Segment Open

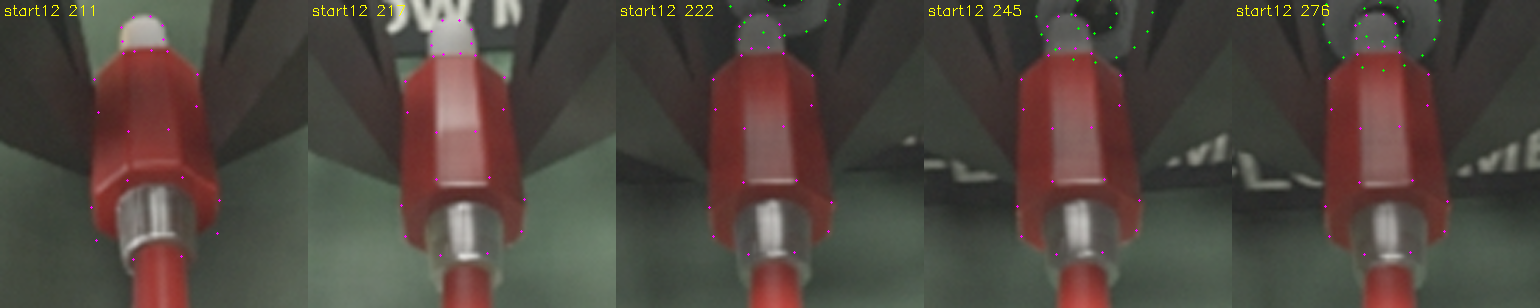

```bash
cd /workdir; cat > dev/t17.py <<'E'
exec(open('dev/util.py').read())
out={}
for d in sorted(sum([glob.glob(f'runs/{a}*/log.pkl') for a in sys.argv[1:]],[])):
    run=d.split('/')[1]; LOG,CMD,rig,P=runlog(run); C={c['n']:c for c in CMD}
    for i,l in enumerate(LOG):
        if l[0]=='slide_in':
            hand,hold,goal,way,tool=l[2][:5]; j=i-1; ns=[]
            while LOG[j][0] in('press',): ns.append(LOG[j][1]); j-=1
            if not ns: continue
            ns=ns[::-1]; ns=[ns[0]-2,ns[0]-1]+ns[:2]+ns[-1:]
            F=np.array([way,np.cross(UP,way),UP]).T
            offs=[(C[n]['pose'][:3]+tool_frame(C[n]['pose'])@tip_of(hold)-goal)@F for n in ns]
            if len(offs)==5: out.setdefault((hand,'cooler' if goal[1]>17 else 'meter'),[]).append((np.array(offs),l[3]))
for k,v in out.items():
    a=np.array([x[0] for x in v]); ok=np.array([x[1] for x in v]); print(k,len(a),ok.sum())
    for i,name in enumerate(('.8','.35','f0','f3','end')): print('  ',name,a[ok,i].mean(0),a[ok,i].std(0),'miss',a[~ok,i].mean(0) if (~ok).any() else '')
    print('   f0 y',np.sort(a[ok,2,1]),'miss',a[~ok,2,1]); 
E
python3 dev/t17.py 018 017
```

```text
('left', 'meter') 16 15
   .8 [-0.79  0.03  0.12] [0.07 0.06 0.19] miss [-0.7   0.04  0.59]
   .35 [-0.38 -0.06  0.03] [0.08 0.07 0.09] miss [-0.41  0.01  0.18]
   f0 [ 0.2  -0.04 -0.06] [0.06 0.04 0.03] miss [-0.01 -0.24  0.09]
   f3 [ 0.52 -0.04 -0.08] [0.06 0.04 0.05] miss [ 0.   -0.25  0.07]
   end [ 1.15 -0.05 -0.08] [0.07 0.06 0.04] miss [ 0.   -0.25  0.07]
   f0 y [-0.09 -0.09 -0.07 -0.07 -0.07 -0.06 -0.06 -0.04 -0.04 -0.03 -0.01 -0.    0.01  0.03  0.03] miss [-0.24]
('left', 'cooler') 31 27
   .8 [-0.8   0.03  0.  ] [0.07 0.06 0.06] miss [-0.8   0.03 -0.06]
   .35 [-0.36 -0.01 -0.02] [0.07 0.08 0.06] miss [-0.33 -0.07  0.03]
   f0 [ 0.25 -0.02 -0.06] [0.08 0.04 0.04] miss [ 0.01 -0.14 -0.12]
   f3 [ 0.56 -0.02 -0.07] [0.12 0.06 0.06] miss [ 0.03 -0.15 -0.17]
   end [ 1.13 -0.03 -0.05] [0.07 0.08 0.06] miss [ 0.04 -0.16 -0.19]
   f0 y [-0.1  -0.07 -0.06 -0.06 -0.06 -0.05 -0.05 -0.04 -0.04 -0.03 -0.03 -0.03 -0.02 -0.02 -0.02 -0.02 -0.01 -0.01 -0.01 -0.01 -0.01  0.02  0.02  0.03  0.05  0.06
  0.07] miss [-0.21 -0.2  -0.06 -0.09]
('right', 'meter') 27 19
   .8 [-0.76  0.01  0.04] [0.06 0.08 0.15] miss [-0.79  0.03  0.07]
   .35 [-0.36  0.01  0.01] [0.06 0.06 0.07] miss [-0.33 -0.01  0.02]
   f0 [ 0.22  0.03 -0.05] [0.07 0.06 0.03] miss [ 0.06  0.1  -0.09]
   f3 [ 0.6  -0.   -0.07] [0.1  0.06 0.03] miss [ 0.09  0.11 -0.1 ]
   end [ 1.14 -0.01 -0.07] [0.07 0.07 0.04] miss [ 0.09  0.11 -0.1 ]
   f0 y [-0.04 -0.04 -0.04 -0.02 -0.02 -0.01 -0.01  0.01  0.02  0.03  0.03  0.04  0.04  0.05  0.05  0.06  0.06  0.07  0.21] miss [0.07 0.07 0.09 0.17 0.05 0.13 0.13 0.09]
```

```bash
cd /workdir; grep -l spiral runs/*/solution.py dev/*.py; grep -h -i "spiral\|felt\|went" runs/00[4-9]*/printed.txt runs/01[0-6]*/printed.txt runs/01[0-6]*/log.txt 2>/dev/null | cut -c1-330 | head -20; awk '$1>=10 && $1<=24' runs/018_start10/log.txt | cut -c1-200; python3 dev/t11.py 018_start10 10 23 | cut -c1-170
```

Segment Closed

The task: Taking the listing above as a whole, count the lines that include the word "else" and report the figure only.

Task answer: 2